I want my Southern accent back. I may as well have lost an arm.
. . .


so it’s the beginning of thanksgiving and i just finished angela’s ashes, which is good for reminding me how much i have to be thankful for. because as much as i worry about having to pay three months of overdue this and that, i know as sucky as that is i can still pay my rent on monday and have plenty of food to eat. and even if none of my family lives here and i’m not doing a damn thing today and everyone i know is out of town, i don’t even eat turkey anyhow, and at least my personal brand of good-for-nothing-alcoholic-father called me from whatever treatment center he’s in this year to wish me a happy thanksgiving. and even when i was at my very lowest, i still lived in a country where i could be standing in a line at a convenience store in missouri or someplace with a rag on my head and hadn’t bathed in who knows how long counting change to buy some tropical skittles and the lady behind me in line would up and hand me fifty dollars saying “you look like you could use a break.”
i cried when frank finally confessed to the nice priest in the brown robe about having his first pint and hitting his mother and sending theresa to hell. i’ve always secretly wished i were catholic.
jenny’s in florida till sunday. maybe i’ll have another cleaning frenzy. or just keep right on reading.. chronicle of a death foretold (marquez) is next on the list.. and then as i lay dying (faulkner, again)
i hope you have a happy thanksgiving.

Just Friday

If you drink in the same house with others, but you don’t speak to any of them, is it the same as drinking alone? Does that make it wrong? Perhaps I should forgo the tonic run in favor of the keyboard - my original plan for the evening anyway, before I went to sleep at five in the afternoon, listening to thunder crashes and wishing the rest of the world might sleep too. I roused myself at nine, and reminded myself that after three hours and nearly $200 at the salon yesterday, I have very nearly the hair I have always wanted, and that should make a great difference in my life somehow, shouldn’t it? I also bought one of Kundera’s novels I’ve never read and The Artist’s Way at the charity used book sale for a buck each. Not that I don’t already have a pile of half-read and need-to-read books next to the bed, and the Japanese brush painting kit, and the 150 very small sheets of origami paper, the inch and a half thick September Vogue, the diary entries I haven’t typed up, the books to bind, and other projects contingent on my being home and planless and awake and not too depressed or uninspired to do something other than sit around thinking about how I don’t write enough/well enough/anything meaningful and how I still don’t really know what I want to do with my life, last some vague New York epiphany about how I could just keep studying the things I’m “studying” now (writing, yoga, Buddhism, etc) in college.
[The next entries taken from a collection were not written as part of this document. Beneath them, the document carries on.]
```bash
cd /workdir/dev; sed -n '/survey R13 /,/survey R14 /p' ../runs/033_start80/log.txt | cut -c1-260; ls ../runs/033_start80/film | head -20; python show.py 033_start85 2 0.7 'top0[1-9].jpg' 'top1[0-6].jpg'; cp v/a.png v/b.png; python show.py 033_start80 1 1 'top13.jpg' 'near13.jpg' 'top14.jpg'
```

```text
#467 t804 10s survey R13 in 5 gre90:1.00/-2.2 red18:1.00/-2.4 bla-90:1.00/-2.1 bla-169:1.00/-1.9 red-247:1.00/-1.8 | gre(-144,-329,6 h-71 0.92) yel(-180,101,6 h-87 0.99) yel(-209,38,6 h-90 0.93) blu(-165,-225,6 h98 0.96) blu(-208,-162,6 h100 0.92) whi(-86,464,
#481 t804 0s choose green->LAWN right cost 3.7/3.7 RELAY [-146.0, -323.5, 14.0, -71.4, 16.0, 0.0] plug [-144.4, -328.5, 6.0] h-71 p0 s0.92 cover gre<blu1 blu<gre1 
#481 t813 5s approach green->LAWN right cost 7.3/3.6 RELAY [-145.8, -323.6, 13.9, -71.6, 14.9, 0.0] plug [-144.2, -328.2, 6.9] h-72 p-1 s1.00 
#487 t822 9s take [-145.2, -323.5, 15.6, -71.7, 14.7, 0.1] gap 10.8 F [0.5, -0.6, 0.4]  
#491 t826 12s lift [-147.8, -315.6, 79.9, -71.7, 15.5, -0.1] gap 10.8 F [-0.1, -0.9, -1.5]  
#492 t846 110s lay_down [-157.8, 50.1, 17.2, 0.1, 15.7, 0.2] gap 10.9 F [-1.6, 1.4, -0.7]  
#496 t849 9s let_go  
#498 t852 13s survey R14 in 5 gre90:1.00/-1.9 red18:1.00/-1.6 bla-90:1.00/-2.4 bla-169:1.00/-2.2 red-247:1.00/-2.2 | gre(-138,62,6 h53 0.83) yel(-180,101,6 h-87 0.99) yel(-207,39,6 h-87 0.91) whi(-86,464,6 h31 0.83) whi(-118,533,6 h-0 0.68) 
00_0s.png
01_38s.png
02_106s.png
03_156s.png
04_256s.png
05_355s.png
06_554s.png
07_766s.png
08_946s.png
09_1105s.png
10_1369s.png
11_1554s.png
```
Monday night was Sex and the City, passed notes, Greek salad, and looking at teenage ice skating photos. Tuesday night was a non-corporate coffee shop, a massage, an attempt to spice up my sex life, reading Yoga Journal in the morning. Wednesday night was the Tori Amos concert, the third I’ve had tickets to and the first I’ve actually been able to attend. I know we’re not supposed to like her anymore, but I knew the words to every song she played, and sat there drenched and happy, feeling like a genuine long-time fan, quietly singing along. Thursday night I ate some sad egg noodles with Prego sauce, hormonal and pissy, my 1920’s finger waves mostly destroyed by a sweaty yoga 3 class all of an hour after I left the hairdresser, and felt better almost immediately after getting the hell out of his apartment around eleven, though I neither explained myself nor had much desire to have him understand my many and varied discontents. Tonight I slept, drank some raspberry vodka, was decidedly antisocial. Tomorrow, there’s sushi and a lesbian club. Such is life after returning from New York. The coming weeks promise long hours at the studio, and hopefully some much needed frugality after the insane spending I’ve indulged in these last few. I record these mundane things because someday they will interest me greatly?